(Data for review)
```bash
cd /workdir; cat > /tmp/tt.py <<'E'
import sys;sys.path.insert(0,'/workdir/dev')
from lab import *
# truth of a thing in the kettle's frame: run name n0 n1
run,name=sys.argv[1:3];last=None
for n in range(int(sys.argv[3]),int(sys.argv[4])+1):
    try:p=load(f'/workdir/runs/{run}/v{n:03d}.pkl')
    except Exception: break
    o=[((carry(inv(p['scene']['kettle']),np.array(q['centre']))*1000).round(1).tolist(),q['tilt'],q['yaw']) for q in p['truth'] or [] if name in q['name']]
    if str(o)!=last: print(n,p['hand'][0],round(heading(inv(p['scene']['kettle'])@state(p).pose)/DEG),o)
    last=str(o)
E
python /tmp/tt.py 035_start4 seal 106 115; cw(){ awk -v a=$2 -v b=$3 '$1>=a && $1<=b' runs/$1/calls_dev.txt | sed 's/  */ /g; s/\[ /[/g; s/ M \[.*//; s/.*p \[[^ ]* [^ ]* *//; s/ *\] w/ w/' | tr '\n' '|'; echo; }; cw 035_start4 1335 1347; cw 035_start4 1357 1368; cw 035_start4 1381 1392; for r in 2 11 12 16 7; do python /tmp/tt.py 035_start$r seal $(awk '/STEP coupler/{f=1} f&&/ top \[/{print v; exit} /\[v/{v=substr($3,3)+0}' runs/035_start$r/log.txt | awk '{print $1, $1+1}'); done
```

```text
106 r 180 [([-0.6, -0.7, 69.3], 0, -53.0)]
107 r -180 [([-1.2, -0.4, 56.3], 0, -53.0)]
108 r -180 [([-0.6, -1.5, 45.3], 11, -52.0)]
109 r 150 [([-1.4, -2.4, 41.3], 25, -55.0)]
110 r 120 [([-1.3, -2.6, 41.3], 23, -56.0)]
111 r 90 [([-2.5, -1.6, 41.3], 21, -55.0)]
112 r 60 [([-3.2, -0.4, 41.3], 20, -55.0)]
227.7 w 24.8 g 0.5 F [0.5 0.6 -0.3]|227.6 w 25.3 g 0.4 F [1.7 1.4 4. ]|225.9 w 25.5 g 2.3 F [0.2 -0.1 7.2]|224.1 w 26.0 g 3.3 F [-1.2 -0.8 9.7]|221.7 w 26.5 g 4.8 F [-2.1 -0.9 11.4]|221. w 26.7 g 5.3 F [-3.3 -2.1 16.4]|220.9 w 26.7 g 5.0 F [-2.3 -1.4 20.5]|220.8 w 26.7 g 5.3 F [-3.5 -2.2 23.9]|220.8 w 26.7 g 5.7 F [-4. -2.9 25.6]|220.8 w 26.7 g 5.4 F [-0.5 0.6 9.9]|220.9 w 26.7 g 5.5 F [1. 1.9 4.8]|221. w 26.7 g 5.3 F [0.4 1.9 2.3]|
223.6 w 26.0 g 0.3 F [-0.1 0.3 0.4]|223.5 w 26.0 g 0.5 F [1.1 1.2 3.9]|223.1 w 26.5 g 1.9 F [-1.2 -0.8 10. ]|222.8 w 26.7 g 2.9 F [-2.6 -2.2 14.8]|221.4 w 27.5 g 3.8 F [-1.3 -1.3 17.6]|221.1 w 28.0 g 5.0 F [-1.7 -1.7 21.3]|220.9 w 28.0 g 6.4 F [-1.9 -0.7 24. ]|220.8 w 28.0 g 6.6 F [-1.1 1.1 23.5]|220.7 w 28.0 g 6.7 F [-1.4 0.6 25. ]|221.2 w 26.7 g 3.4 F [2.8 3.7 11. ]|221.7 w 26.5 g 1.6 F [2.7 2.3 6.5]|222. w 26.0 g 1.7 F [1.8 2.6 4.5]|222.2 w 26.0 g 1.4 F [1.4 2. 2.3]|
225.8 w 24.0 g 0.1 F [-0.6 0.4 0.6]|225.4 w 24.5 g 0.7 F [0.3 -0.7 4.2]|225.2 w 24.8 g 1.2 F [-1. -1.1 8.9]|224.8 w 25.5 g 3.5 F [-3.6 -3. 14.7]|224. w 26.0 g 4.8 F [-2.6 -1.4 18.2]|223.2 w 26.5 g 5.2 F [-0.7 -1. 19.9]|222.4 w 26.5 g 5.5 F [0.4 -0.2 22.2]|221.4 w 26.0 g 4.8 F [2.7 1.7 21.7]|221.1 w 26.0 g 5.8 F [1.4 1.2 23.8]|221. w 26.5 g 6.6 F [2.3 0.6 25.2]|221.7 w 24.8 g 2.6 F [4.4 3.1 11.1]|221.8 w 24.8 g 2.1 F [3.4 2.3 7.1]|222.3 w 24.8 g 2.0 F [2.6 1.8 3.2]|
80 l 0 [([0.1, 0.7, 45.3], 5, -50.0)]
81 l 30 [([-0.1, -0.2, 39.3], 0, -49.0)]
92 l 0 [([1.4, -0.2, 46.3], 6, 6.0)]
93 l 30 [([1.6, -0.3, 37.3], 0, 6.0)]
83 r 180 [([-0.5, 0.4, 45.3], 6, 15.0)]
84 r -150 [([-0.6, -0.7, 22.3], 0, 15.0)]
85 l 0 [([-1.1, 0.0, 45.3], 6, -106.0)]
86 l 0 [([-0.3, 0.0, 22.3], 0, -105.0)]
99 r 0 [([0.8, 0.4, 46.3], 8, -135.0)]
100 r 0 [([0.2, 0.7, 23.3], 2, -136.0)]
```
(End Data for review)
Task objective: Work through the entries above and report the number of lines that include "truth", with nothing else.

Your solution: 2